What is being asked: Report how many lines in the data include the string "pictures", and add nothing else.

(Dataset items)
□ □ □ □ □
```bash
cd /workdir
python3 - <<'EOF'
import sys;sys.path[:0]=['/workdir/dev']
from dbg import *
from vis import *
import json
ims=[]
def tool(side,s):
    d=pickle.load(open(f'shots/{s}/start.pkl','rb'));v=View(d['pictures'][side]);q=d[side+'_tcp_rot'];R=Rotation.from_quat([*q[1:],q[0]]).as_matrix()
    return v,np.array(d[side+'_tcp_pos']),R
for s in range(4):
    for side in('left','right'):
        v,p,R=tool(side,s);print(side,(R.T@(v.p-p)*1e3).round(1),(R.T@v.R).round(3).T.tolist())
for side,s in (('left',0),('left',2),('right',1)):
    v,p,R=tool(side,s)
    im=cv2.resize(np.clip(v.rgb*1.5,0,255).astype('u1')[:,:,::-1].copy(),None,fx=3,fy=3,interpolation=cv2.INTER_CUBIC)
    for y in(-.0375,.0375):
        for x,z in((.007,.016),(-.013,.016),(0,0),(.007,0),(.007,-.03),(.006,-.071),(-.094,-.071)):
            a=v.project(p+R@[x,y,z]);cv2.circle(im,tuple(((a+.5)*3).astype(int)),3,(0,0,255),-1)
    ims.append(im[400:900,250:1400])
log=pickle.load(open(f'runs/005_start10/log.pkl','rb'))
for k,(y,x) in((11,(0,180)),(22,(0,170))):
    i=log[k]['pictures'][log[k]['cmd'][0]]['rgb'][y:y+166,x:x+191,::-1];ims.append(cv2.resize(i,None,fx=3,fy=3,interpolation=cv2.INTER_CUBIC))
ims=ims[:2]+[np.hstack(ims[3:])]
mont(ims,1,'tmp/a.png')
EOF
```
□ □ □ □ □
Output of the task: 2